Praise be that the last album had a guidebook for its songs’ birthplaces and semantics, illustrated by one Jeffrey Lewis. God damn that this one doesn’t, and we instead have these inert biblical titles as footnotes: hints towards greater meaning that this here atheist knows she should look up and research and make like a theological D. of Ph., but can’t. It’s half ignorance and half emotional attachment to these songs (already: they have all the poignancy of The Sunset Tree stuff, forced through some kind of Lean Mean Death Cab For Cutie Machine that turns them into loping piano ballads sticking pins into the heart). That is, I don’t want to ascribe any of this beauty to God or the disciples, whether or not these are songs the bible “taught” John Darnielle, as he says. I don’t want to give the believers everything, since they already have gospel music, and faith, and nice little sanctuaries made of stone where it’s always quiet.

’Cause still, consuming The Life of the World to Come in the way said predecessor Heretic Pride taught me — like a happy scummy heathen — one finds gorgeousness enough to diminish the Deus envy. There’s a mix here of Darnielle’s trademark tones, with a smattering of bright, sweet eulogies among the dark/twitchy acoustics, the queer frightened quiver in his voice singing “he has fixed his sign in the sky / he has raised me from the pit and set me high” on ‘Psalms 40:2’. Oh, it’s a Mountain Goats baby, all right. All you’d expect and then some timpani dusty as a funeral march, production so sharp you hear the ghostly piano pedals clicking back into place.
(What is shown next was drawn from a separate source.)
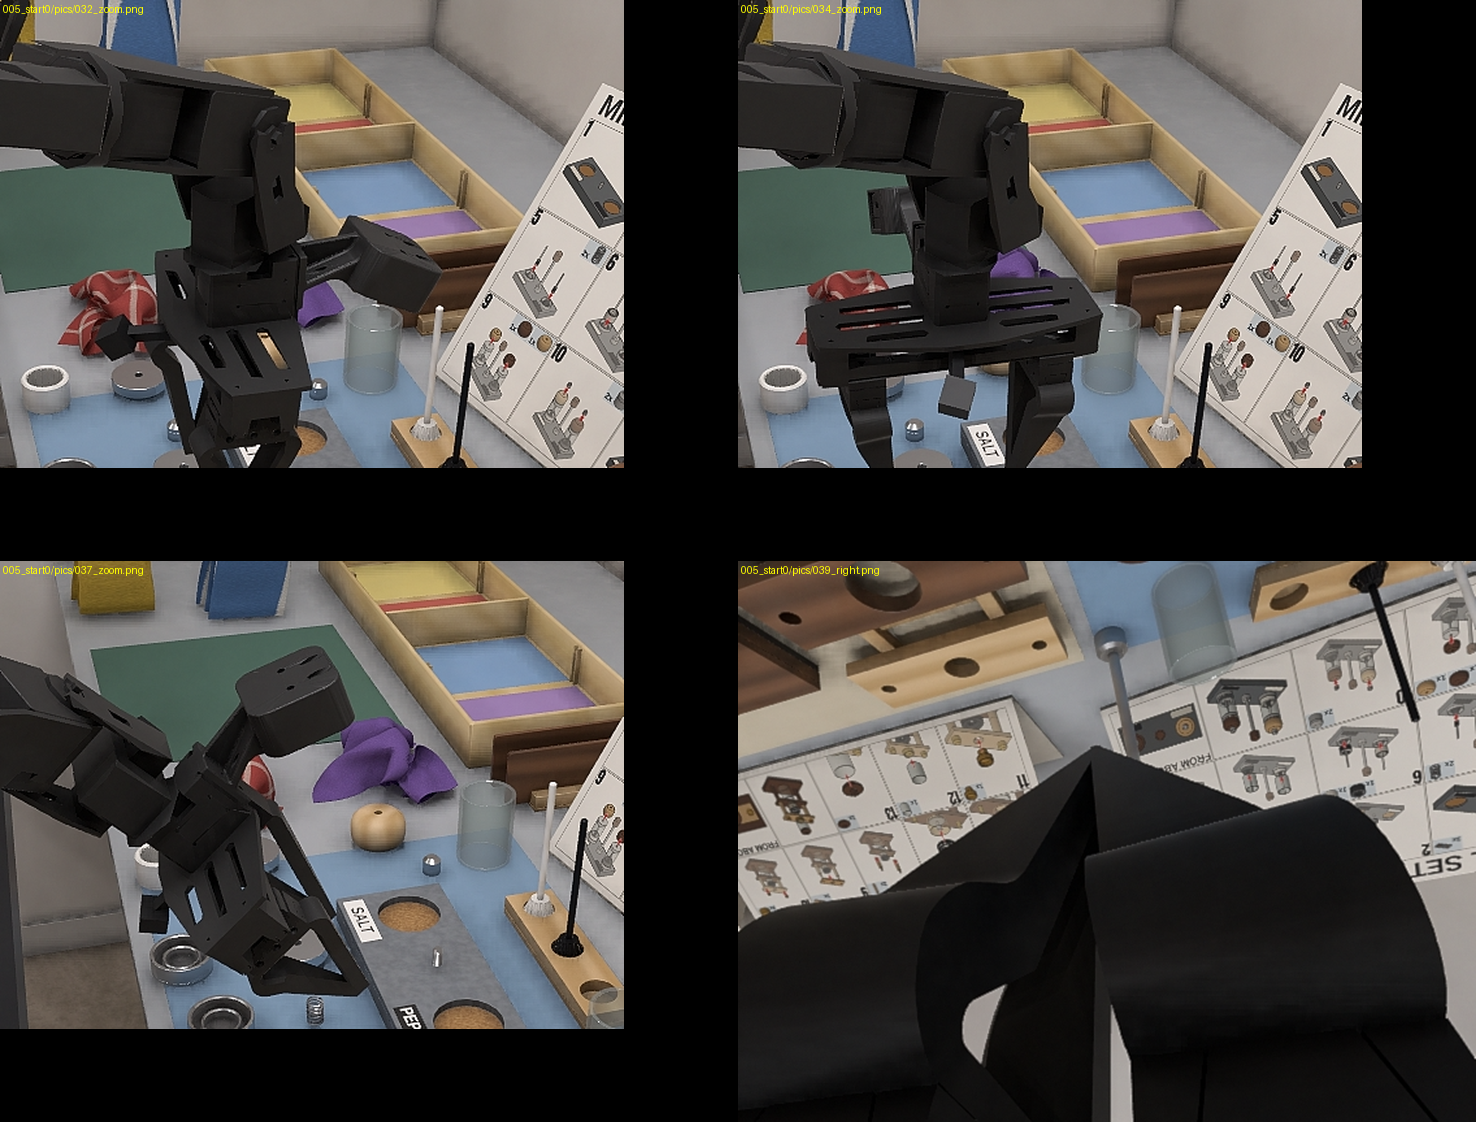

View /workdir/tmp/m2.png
Not to mention the inclusion of Owen Pallett’s string arrangements, which isn’t exactly used to full potential but is most recognisably and gladly him, introducing his high asthmatic violin from unexpected corners. So it’s as canon as a work among so many has to be, but it has its own personal charms; mainly that Darnielle’s lyrics are tinged with the grandeur the religiosity lends it, using yet bigger, heavier symbols and content than ever before, as in ‘Deuteronomy 2:10’, where the singer is cast as a “flightless bird / and there’ll be no more after me,”or a prisoner thrown to lions, or, most transparently, one helplessly bereaved.

Heavy. Thoroughly, relentlessly heavy. Praise be once more, then, that most mp3 players weigh little more than a pebble. This is something you will want to carry with you.